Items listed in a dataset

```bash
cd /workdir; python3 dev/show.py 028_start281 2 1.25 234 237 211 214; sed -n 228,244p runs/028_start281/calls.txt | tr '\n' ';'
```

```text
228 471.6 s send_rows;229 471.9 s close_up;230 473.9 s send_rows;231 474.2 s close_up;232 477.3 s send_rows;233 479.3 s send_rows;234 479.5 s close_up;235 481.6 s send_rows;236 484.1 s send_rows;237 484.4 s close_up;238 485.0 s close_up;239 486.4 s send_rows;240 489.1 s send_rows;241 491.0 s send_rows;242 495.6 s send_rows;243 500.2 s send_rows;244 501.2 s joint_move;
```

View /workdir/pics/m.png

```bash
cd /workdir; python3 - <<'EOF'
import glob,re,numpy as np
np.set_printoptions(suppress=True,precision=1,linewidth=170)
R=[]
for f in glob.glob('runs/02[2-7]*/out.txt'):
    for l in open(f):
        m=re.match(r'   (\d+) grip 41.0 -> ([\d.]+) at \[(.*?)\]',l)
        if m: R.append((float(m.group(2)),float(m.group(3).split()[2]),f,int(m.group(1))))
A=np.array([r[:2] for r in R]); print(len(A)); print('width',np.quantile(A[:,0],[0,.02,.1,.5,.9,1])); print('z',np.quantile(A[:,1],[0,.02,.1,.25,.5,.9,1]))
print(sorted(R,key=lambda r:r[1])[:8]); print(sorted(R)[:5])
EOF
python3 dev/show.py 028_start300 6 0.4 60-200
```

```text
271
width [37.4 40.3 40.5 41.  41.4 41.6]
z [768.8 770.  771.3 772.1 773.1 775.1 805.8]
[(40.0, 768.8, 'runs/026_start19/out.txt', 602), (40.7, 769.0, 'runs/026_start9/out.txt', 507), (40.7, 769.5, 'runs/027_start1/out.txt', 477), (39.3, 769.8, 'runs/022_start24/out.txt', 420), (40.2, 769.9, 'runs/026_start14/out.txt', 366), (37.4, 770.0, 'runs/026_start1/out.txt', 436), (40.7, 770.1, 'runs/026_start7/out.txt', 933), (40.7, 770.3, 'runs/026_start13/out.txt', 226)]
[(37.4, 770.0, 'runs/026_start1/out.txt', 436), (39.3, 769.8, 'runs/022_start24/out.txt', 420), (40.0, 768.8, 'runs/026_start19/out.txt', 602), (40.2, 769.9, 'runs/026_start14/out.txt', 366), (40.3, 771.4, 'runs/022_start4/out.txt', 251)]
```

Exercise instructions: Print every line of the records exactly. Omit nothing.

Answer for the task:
```bash
cd /workdir; python3 dev/show.py 028_start281 2 1.25 234 237 211 214; sed -n 228,244p runs/028_start281/calls.txt | tr '\n' ';'
```

```text
228 471.6 s send_rows;229 471.9 s close_up;230 473.9 s send_rows;231 474.2 s close_up;232 477.3 s send_rows;233 479.3 s send_rows;234 479.5 s close_up;235 481.6 s send_rows;236 484.1 s send_rows;237 484.4 s close_up;238 485.0 s close_up;239 486.4 s send_rows;240 489.1 s send_rows;241 491.0 s send_rows;242 495.6 s send_rows;243 500.2 s send_rows;244 501.2 s joint_move;
```

View /workdir/pics/m.png

```bash
cd /workdir; python3 - <<'EOF'
import glob,re,numpy as np
np.set_printoptions(suppress=True,precision=1,linewidth=170)
R=[]
for f in glob.glob('runs/02[2-7]*/out.txt'):
    for l in open(f):
        m=re.match(r'   (\d+) grip 41.0 -> ([\d.]+) at \[(.*?)\]',l)
        if m: R.append((float(m.group(2)),float(m.group(3).split()[2]),f,int(m.group(1))))
A=np.array([r[:2] for r in R]); print(len(A)); print('width',np.quantile(A[:,0],[0,.02,.1,.5,.9,1])); print('z',np.quantile(A[:,1],[0,.02,.1,.25,.5,.9,1]))
print(sorted(R,key=lambda r:r[1])[:8]); print(sorted(R)[:5])
EOF
python3 dev/show.py 028_start300 6 0.4 60-200
```

```text
271
width [37.4 40.3 40.5 41.  41.4 41.6]
z [768.8 770.  771.3 772.1 773.1 775.1 805.8]
[(40.0, 768.8, 'runs/026_start19/out.txt', 602), (40.7, 769.0, 'runs/026_start9/out.txt', 507), (40.7, 769.5, 'runs/027_start1/out.txt', 477), (39.3, 769.8, 'runs/022_start24/out.txt', 420), (40.2, 769.9, 'runs/026_start14/out.txt', 366), (37.4, 770.0, 'runs/026_start1/out.txt', 436), (40.7, 770.1, 'runs/026_start7/out.txt', 933), (40.7, 770.3, 'runs/026_start13/out.txt', 226)]
[(37.4, 770.0, 'runs/026_start1/out.txt', 436), (39.3, 769.8, 'runs/022_start24/out.txt', 420), (40.0, 768.8, 'runs/026_start19/out.txt', 602), (40.2, 769.9, 'runs/026_start14/out.txt', 366), (40.3, 771.4, 'runs/022_start4/out.txt', 251)]
```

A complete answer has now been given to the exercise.